Pero se equivoca. Al llegar a la vereda, el Matemático no ha terminado todavía de luchar consigo mismo -al menos le parece a Leto que, cuando se pone a caminar junto a él, del lado de la pared, no deja de advertir su ofuscación sorda mientras elabora la humillación de haber sido, durante unos instantes, el rehén de su propio pantalón, y Leto, aliviado, siente despuntar, a través del silencio del Matemático, el remordimiento sincero, la resolución de ser mejor en el futuro, la certidumbre de que nunca más volverá a empastarse en esa penumbra irracional de la que acaba de salir, la convicción de que esas debilidades son simples automatismos pasajeros que el sabio va eliminando, gracias a la inteligencia liberadora, le parece a Leto que va pensando el Matemático, en su evolución ascendente. Llegan a la esquina. Doblan. Y ahora que retoman la calle principal, en dirección al Sur, como decía hace un momento, ¿no?, el Matemático, habiéndose reconstituido de su eclipse compulsivo, después de carraspear dos o tres veces, emerge otra vez al sol de la mañana. Pero Leto está pensando: "Darían todo a la humanidad, salvo el pantalón. Aceptarían cualquier cosa, menos que les manchen el pantalón. Se comportan como corderos siempre y cuando no esté en peligro su pantalón. Desconfiar de ellos, aun cuando lo hayan dado todo y pretendan no haberse guardado más que el pantalón". Con el plural, adscribe al Matemático a un vasto campo enemigo, a la legión de los que, atrincherados en la defensa de sus propios pantalones, constituyen, egoístas y ciegos, una amenaza constante para el resto de la humanidad. Pero la voz del Matemático, un poco aflautada al principio por el carraspeo vergonzoso, recupera el tono imparcial, el preciosismo calculado y, Leto debe admitirlo, el timbre agradable de las cuadras anteriores.

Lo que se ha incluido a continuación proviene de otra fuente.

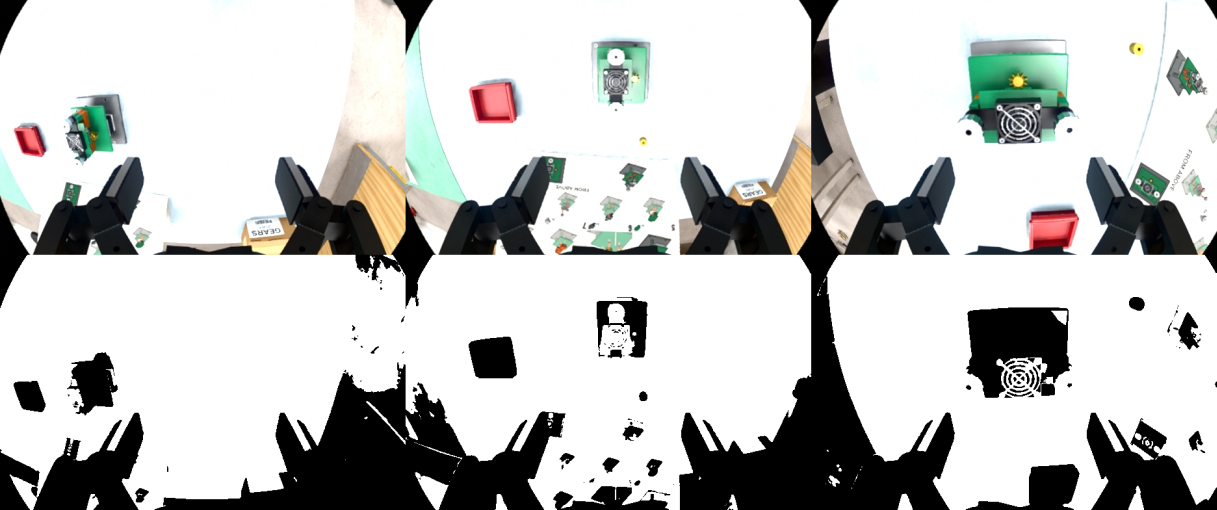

– En varios puntos, Botón es más verosímil que Tomatis -dice, retomando la conversación como si no hubiera pasado nada. "Será", piensa, malévolo, Leto, dispuesto a escucharlo pero a controlar, severo, a cada paso, por decir así, y también en sentido literal en el caso presente, su credibilidad. Pero como todas las otras veces, sus proyectos rigoristas ceden en forma casi simultánea a su formulación, arrastrados por un relativismo orgánico, podría decirse, que proviene de su inseguridad tal vez, o de un rigorismo de signo contrario, dirigido contra sí mismo; a decir verdad, no le disgustaría ser como el Matemático, o sea capaz de deslindar lo auténtico o por lo menos lo probable del acaecer problemático, y al mismo tiempo estar tan incorporado a la historicidad como para saber que debe evitarse, a cualquier precio, una mancha en el pantalón. Por otra parte coincidir con él en un juicio negativo sobre Tomatis lo iguala no solamente en una visión semejante de las cosas, sino también en la intimidad del propio Tomatis, intimidad que, paradójico, el juicio negativo acrecienta en vez de disminuir. Y por último, esos dichosos mosquitos de Washington han terminado por intrigarlo: en el ir y venir de pensamiento, recuerdos, asociaciones, de imágenes falsas que a partir de ahora, y para siempre, llevará en él como recuerdos verdaderos, los mosquitos revolotean, grises y definidos, pasan una y otra vez por la zona despejada de su mente en la que desfilan, igual que en un teatro de variedades, las representaciones que hacen surgir, como se dice, los comentarios detallados del Matemático. El cual, pasando lo más orondo de la preservación obsesiva de su pantalón a la refutación imparcial y fácil de la maledicencia tomatiana, prosigue de esta forma: ¿Rita Fonseca, cuando tiene unas copas encima quiere mostrarle las tetas a todo el mundo? Él, el Matemático, no dice que no. Es probable. ¿Pero no es cierto que tiene derecho? Y haciendo un ademán amplio y teatral, después de pararse de golpe, semejante al prestidigitador que hace aparecer de un modo súbito a su linda ayudante en malla de lentejuelas en un punto del escenario hasta entonces completamente vacío, estira el brazo en dirección a una vidriera y se queda señalándola con la mano abierta y una sonrisa amplia y satisfecha.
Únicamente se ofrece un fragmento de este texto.